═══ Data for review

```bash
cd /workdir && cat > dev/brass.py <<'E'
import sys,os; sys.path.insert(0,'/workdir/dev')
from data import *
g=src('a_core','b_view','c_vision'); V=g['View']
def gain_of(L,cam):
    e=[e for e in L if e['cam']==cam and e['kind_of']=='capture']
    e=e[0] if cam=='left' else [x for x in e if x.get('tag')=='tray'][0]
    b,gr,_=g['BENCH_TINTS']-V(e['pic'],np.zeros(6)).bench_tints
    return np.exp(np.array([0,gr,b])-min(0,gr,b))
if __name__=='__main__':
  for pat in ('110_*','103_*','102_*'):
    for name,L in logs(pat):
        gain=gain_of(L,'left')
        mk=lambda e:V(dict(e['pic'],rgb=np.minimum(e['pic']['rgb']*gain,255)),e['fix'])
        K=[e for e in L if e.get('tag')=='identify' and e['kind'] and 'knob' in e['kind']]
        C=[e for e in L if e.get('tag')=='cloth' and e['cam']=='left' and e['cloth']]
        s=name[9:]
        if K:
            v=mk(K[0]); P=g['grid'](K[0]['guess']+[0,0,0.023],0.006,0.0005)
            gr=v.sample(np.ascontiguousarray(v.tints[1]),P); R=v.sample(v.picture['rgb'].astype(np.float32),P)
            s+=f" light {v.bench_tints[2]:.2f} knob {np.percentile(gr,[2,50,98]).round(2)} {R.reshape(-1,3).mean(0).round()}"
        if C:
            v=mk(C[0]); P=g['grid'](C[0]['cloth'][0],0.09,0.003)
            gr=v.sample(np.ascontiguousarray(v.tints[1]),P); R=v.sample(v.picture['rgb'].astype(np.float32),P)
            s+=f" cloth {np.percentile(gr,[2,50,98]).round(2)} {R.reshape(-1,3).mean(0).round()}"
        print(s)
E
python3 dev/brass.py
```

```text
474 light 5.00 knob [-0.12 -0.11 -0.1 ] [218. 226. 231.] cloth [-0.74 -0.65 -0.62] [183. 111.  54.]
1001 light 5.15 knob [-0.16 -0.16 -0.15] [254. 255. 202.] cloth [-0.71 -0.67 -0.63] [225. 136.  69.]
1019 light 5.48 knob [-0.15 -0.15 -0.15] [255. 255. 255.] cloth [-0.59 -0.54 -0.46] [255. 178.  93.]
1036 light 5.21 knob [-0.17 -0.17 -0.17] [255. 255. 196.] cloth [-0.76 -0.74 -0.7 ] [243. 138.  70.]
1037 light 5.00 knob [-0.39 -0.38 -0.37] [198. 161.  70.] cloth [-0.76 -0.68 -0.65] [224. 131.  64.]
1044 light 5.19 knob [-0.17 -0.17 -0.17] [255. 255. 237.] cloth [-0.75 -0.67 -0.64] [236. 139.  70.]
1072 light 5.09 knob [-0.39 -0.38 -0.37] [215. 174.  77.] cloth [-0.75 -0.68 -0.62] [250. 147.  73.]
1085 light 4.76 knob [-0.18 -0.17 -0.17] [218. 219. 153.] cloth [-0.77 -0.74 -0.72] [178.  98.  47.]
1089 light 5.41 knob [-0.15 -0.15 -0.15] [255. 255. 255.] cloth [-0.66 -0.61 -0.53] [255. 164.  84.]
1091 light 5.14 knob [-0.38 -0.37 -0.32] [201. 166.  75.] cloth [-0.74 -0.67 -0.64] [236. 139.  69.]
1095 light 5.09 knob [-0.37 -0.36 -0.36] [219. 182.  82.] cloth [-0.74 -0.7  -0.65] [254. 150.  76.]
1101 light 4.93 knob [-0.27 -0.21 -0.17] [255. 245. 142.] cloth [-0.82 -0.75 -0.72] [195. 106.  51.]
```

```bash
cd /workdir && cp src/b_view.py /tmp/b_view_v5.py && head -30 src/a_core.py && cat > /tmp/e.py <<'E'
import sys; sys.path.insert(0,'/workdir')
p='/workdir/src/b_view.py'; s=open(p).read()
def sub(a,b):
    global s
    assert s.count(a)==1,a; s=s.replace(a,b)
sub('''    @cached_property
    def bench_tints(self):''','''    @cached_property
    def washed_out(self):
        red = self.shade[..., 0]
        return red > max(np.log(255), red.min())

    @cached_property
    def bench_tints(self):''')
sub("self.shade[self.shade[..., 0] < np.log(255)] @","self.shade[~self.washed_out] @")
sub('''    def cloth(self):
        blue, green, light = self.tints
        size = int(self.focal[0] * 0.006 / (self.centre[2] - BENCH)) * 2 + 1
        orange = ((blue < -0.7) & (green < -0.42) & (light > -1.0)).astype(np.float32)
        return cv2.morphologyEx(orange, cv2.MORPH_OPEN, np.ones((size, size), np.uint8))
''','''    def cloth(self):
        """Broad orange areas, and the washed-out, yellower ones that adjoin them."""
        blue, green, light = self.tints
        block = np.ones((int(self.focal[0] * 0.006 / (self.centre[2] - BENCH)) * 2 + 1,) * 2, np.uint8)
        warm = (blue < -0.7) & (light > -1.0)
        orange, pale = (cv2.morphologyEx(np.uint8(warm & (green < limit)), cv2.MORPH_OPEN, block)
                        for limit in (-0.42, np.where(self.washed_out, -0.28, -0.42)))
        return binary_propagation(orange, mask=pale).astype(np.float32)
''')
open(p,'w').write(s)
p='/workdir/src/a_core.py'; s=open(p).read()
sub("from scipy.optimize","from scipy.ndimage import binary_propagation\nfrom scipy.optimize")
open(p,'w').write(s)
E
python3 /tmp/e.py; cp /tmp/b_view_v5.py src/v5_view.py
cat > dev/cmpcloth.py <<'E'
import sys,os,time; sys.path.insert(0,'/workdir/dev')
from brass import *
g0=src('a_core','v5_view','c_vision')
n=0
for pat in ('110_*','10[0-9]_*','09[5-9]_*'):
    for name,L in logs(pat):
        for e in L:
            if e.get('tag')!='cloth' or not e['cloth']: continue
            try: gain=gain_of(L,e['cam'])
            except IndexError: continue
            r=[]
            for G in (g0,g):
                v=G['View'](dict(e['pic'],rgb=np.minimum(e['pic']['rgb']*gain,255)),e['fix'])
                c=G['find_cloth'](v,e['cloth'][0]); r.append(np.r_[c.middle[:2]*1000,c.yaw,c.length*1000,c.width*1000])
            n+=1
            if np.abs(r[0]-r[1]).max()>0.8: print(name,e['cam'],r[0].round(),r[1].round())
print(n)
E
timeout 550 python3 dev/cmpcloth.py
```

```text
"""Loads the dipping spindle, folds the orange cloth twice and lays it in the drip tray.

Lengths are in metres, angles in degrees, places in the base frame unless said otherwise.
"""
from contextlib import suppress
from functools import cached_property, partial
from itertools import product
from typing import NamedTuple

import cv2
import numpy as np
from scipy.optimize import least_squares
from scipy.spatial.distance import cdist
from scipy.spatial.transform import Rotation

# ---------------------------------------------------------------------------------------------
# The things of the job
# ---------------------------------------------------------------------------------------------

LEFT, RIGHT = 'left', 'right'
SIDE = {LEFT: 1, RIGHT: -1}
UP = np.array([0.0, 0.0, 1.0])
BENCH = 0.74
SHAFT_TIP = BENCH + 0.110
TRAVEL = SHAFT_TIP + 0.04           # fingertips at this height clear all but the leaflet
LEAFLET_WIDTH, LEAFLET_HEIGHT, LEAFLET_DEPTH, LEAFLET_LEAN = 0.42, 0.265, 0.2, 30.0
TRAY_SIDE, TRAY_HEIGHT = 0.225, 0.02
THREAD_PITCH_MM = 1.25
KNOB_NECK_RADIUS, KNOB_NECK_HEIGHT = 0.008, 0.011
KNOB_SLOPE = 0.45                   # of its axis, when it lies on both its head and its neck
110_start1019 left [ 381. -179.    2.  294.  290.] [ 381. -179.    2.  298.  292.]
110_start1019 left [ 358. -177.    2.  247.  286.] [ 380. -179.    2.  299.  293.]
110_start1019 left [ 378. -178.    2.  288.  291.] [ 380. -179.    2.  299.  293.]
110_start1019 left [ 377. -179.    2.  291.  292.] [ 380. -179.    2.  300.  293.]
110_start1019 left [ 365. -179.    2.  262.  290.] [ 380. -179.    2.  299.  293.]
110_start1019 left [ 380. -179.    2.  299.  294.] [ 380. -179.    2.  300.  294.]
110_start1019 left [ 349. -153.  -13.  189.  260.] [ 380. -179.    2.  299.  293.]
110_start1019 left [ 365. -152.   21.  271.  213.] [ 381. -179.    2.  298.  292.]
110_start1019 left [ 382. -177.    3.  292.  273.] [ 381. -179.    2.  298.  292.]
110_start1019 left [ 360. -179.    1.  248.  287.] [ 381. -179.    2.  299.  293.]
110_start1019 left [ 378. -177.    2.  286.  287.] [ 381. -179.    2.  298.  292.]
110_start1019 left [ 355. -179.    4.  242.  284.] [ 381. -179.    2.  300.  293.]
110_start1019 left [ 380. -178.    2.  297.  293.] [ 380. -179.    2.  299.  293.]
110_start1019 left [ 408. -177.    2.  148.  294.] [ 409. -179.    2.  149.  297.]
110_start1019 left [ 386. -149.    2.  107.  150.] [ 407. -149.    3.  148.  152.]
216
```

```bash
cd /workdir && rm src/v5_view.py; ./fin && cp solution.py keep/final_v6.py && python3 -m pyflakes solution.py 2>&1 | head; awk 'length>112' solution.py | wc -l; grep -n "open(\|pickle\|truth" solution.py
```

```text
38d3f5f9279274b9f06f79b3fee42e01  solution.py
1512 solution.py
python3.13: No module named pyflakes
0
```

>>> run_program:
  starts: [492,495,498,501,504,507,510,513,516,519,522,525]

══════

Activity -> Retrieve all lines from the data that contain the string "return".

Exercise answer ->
    return np.exp(np.array([0,gr,b])-min(0,gr,b))
        return red > max(np.log(255), red.min())
        return cv2.morphologyEx(orange, cv2.MORPH_OPEN, np.ones((size, size), np.uint8))
        return binary_propagation(orange, mask=pale).astype(np.float32)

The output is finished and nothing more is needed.